Butterfield Bank reports $43.9m profit
Butterfield Bank has reported a profit of $43.9 million, or 82 cents per share, for the fourth quarter.
That’s down from the $46.2 million, or 87 cents per share, it made in the same quarter of 2018.
For the full year, the bank’s net income was $177.1 million, or $3.30 per share, down from $195.2 million, or $3.50 per share, year-on-year. However, core net income was almost $1 million higher at $197.9 million.
During the past year, Butterfield acquired the ABN Amro (Channel Islands) banking business.
“With a relatively small market share in the Channel Islands, we are now pursuing growth to complement and balance our profitable and well-established banking franchises in Bermuda and Cayman,” Michael Collins, Butterfield’s chairman and chief executive officer, said.
“With the acquisition, we now have a larger and more diversified balance sheet supported by investment grade credit ratings from S&P, Moody’s and KBRA.”
He said the US dollar interest rate environment had been challenging in the latter half of 2019, and the bank had achieved “strong and stable” core net income.
During the quarter, the bank completed its 2.5 million common share repurchase programme, and authorised a new programme for the repurchasing of up to 3.5 million shares.
Mr Collins said: “Continued share repurchases helped achieve a core net income per diluted share improvement of 5 per cent and core return on average tangible common equity remained at industry-leading levels.
“Throughout the year, we continued to emphasise cost management initiatives and furthered our plans to leverage Group service centres, which helped us achieve a core efficiency ratio1 of 62.2 per cent in 2019.”
Mr Collins also congratulated the bank’s team in Cayman for opening the Camana Bay Banking Centre, in Grand Cayman, this week.
“Camana Bay is a fantastic location and a great start to the roll out of our updated Butterfield brand.
“We are confident that this investment will solidify and grow our retail and midmarket corporate banking market share in the Cayman Islands for years to come. Our investment in this new branch signals our confidence in Cayman and the desire to further enhance our offerings in this important market.”
Fourth quarter highlights included a return on average common equity of 18 per cent, and a net interest margin of 2.59 per cent.
Non-interest income for the quarter was $49.7 million, up from $45.7 million a year ago, however non-interest expenses were higher at $93.9 million from $83.5 million in the same period during 2018.
The non-performing loans ratio for the year was 1 per cent, down from 1.2 per cent in 2018.
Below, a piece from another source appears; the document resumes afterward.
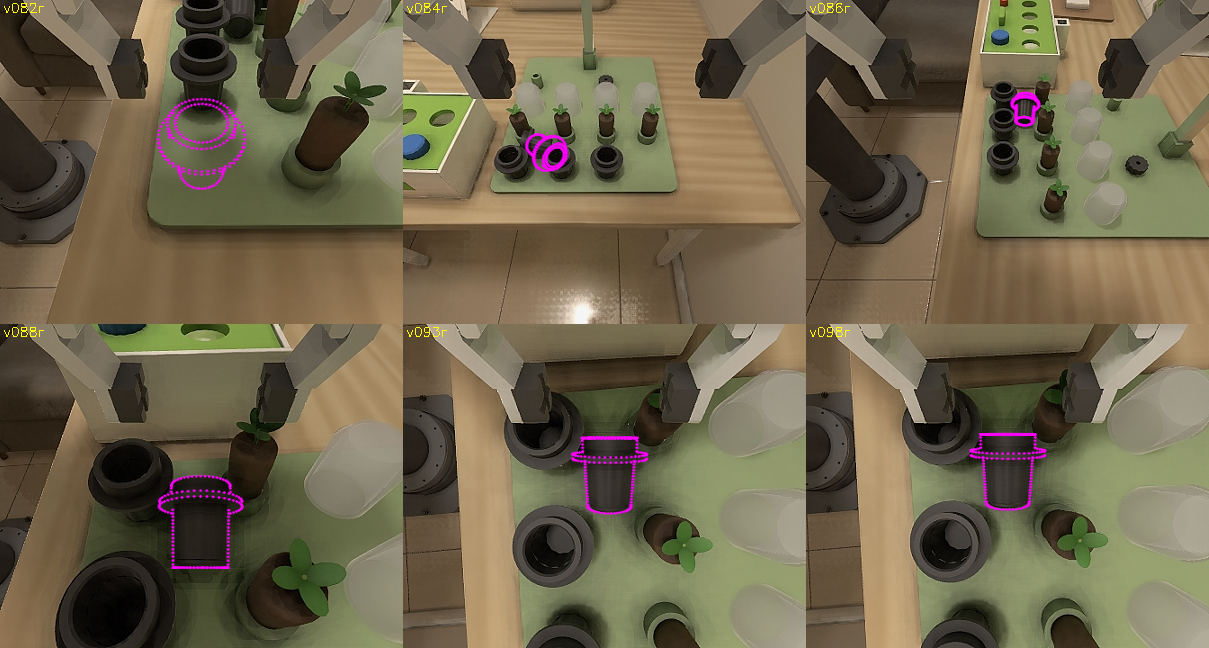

Looking ahead, Mr Collins said: “As we enter 2020, Butterfield’s strong balance sheet, capital efficient fee businesses, thoughtful capital management, and selective acquisition strategy should continue to provide long-term value for our shareholders.
“Finally, I would also like to thank our existing and new customers for their business and partnership with Butterfield during 2019 and to all Butterfield Group employees for their commitment to excellent customer service.”
The bank has declared a 44 cents quarterly dividend to be paid on March 11.
Before the release of the earnings statement, the bank’s shares closed at $34.51, up 0.58 per cent, on the New York Stock Exchange, and unchanged at $34.25 on Bermuda Stock Exchange.